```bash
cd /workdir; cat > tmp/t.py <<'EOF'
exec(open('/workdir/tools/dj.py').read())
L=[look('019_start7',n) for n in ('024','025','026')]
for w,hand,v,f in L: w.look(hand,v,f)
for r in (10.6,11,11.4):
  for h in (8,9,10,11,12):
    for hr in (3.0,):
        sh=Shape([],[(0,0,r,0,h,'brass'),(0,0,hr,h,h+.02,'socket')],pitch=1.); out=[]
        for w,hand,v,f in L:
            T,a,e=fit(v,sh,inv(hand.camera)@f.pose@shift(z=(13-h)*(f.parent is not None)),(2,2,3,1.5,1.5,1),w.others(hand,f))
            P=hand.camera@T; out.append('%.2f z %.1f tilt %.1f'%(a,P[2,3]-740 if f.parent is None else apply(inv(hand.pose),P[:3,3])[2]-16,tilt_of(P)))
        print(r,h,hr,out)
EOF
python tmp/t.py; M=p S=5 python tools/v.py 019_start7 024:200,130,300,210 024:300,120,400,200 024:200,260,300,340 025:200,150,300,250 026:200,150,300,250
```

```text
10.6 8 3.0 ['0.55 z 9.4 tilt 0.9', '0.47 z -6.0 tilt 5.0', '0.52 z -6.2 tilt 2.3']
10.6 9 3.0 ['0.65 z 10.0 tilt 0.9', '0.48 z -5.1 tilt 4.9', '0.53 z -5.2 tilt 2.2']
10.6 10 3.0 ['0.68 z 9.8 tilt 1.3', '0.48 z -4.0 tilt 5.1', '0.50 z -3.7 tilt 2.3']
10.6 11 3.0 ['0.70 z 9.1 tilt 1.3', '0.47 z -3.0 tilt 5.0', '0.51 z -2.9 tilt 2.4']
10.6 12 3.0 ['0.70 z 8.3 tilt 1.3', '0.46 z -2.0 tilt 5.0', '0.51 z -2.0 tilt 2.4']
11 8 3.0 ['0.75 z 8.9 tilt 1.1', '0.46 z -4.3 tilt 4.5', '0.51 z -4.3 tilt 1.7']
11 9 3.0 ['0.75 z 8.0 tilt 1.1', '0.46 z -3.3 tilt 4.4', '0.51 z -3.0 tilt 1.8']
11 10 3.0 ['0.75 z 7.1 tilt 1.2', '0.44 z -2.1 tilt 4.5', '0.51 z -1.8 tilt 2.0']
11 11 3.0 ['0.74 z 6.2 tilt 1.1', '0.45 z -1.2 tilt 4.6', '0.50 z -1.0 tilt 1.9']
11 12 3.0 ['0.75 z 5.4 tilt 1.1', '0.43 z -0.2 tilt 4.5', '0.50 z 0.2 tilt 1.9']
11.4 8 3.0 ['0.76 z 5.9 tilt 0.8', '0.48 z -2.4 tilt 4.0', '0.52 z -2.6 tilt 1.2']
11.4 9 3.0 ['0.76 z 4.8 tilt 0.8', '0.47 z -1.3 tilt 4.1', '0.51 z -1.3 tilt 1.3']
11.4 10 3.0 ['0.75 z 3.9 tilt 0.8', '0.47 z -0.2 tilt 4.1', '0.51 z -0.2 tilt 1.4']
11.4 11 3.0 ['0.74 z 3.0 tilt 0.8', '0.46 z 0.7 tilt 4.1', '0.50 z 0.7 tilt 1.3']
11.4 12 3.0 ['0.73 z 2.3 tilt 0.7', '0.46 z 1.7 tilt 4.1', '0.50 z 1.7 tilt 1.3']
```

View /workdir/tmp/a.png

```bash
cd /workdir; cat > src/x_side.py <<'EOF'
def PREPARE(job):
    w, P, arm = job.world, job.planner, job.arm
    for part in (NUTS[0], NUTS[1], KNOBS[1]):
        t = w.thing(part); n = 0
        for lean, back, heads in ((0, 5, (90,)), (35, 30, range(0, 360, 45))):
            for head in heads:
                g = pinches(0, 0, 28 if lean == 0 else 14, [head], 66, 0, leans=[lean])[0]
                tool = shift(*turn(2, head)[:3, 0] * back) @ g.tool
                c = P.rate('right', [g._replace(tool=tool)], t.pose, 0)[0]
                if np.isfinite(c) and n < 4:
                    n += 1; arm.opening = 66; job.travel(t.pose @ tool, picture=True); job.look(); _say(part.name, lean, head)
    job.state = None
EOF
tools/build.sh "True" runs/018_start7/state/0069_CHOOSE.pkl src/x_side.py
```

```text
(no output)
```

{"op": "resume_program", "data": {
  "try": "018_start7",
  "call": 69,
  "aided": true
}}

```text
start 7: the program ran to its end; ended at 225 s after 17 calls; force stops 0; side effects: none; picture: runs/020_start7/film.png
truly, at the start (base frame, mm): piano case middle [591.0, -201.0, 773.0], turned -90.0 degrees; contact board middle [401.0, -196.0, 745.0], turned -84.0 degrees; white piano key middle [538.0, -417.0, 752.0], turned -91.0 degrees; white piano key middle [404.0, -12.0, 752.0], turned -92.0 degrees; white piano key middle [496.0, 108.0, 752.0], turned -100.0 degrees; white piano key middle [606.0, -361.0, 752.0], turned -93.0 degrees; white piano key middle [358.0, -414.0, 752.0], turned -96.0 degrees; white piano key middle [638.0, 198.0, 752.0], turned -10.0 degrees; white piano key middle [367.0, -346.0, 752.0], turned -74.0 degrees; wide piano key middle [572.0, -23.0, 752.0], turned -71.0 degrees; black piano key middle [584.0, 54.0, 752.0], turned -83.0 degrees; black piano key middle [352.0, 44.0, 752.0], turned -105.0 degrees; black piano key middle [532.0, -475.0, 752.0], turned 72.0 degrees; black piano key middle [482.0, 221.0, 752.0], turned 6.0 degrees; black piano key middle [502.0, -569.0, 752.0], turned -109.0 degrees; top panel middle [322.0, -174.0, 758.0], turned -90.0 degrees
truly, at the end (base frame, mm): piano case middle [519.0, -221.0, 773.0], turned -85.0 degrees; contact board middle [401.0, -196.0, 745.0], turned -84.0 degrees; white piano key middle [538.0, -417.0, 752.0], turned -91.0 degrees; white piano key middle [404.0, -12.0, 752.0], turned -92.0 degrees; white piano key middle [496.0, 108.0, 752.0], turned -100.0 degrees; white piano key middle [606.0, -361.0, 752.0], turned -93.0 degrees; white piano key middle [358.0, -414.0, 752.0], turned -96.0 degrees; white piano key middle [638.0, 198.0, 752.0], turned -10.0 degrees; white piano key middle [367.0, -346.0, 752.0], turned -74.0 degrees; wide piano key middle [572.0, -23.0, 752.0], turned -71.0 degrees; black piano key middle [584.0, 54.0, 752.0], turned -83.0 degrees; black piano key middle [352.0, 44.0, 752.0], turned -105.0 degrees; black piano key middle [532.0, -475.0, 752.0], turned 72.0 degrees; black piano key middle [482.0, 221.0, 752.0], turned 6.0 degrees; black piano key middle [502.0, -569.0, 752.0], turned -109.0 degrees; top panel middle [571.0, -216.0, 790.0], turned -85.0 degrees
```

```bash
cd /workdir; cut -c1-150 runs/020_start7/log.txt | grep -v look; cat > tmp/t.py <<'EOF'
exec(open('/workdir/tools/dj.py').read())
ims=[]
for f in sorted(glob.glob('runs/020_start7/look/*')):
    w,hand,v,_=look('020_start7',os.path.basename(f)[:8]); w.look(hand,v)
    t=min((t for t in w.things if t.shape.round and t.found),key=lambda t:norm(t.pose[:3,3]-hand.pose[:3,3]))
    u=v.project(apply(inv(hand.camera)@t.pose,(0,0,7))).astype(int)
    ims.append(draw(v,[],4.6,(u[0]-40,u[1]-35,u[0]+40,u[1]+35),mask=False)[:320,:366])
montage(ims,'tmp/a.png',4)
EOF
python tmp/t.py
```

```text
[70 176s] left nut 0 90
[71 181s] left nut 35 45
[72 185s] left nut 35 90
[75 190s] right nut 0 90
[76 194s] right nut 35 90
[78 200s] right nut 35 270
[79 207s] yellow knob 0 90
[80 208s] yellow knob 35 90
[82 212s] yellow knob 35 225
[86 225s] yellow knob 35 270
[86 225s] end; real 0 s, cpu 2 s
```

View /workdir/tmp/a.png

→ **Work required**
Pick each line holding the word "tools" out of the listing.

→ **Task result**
exec(open('/workdir/tools/dj.py').read())
python tmp/t.py; M=p S=5 python tools/v.py 019_start7 024:200,130,300,210 024:300,120,400,200 024:200,260,300,340 025:200,150,300,250 026:200,150,300,250
tools/build.sh "True" runs/018_start7/state/0069_CHOOSE.pkl src/x_side.py
exec(open('/workdir/tools/dj.py').read())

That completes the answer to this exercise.